To: Max Fletcher who wrote (974)1/18/2008 5:38:35 PM
From: Steve Felix  Respond to of 34328
 
This guy does seem like a fool. gg

From the Fool:

Then again, I told you we'd get nasty. These 17 stocks have warts, and we're going to point them out, even if it hurts.

You can vote here. I think I'll just watch.

fool.com

Here is the guys take on Pfe:

____________________________________________________________

Worst Stock for 2008: Pfizer
By Brian Lawler January 14, 2008

I cringe as I anoint Pfizer (NYSE: PFE), which has done such good work for humanity, as a "worst stock," so I'll preface everything I say by noting that a "worst stock" is not anything close to meaning worst company, at least in the pharma and biotech sectors. The worst drugmaker distinction would go to Neurochem (Nasdaq: NRMX) or Telik (Nasdaq: TELK) -- both one-star CAPS stocks, by the way.

Even though the pharmaceutical and biotech sectors are some of the best sectors for investors to be in during a recession (and we are in one, even if the economic data hasn't caught up yet), Pfizer has to be tagged with the "worst stock" label because it's the least appetizing of the big pharmas for several reasons.

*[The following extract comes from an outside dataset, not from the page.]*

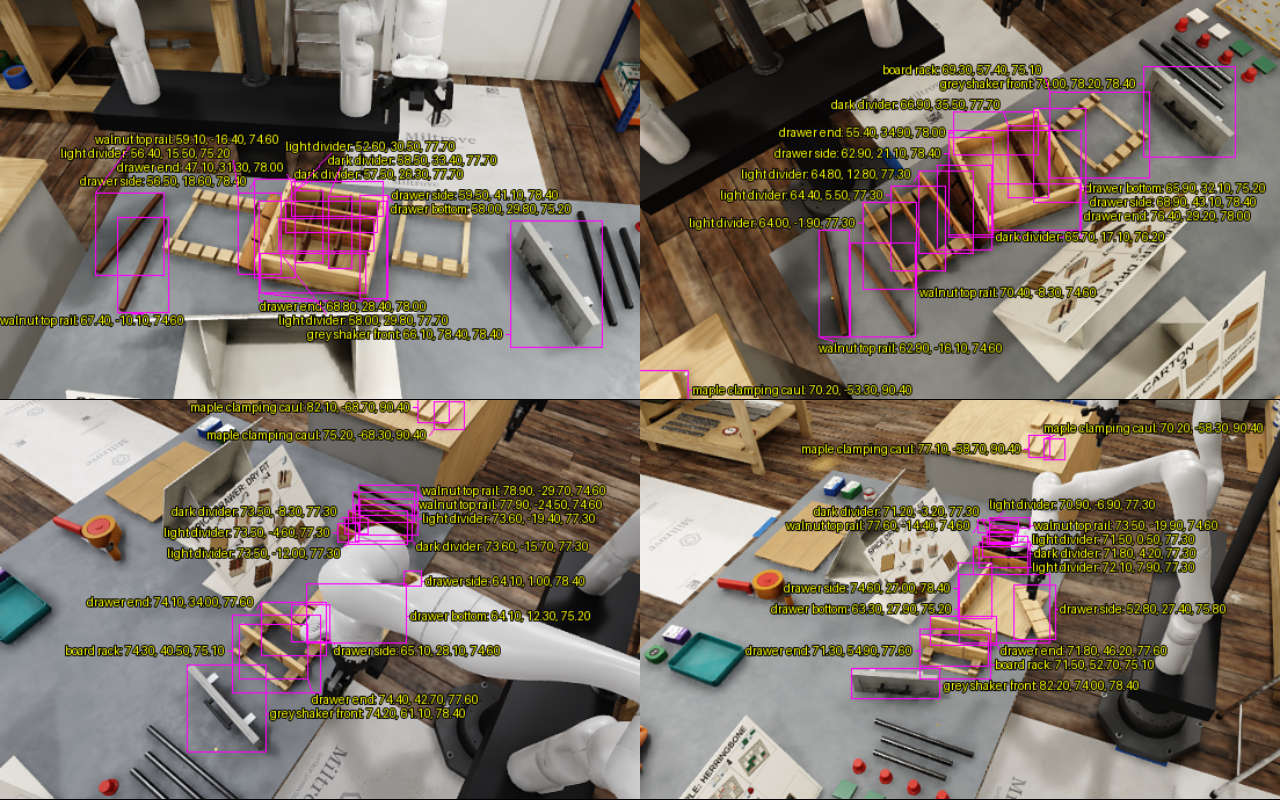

I'm not going to spend much time discussing the upcoming turn-of-the-decade event for Pfizer's lead drug, Lipitor. That's been done ad nauseam. It's worth pointing out, though, for those expecting a few more strong years for Lipitor, that the drug's sales erosion is already under way because of increasing competition from other generic and branded statins. Sales of the cholesterol-lowering drug fell 5% year over year in the third quarter last year. Five percent may not sound like much, but that translates into hundreds of millions of dollars in reduced sales annually.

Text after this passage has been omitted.